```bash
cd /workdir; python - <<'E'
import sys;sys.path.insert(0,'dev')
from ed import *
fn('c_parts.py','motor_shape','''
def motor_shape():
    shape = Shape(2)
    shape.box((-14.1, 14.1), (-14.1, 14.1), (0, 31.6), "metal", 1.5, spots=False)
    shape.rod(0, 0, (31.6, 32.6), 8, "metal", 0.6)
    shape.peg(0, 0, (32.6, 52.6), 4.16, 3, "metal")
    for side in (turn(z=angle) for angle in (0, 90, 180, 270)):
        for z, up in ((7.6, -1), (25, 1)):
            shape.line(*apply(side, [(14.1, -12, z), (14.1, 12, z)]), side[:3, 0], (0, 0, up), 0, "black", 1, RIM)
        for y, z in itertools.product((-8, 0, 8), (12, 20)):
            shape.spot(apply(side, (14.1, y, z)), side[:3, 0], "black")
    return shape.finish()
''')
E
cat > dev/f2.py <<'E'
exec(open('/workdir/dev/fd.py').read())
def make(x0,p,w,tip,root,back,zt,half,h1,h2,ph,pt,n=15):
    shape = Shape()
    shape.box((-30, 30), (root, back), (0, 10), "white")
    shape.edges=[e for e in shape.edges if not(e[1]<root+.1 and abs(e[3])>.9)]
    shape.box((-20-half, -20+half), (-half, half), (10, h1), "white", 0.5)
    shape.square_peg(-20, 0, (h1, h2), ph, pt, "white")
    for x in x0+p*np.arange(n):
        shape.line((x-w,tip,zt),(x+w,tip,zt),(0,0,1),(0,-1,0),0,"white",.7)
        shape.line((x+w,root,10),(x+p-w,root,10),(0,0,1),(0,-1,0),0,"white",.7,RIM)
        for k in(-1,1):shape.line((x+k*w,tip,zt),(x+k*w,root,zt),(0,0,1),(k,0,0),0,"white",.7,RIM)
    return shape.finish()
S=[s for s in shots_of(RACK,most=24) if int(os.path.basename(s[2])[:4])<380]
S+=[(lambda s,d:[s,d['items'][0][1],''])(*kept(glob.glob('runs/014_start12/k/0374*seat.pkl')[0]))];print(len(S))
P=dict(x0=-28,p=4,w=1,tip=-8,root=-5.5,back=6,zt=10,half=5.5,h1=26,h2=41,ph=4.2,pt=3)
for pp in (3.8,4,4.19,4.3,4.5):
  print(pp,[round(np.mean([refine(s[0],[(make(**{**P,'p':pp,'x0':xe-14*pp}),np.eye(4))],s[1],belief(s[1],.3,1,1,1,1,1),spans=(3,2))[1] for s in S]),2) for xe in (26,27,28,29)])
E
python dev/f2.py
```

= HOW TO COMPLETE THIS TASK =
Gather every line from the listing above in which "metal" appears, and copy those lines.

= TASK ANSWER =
    shape.box((-14.1, 14.1), (-14.1, 14.1), (0, 31.6), "metal", 1.5, spots=False)
    shape.rod(0, 0, (31.6, 32.6), 8, "metal", 0.6)
    shape.peg(0, 0, (32.6, 52.6), 4.16, 3, "metal")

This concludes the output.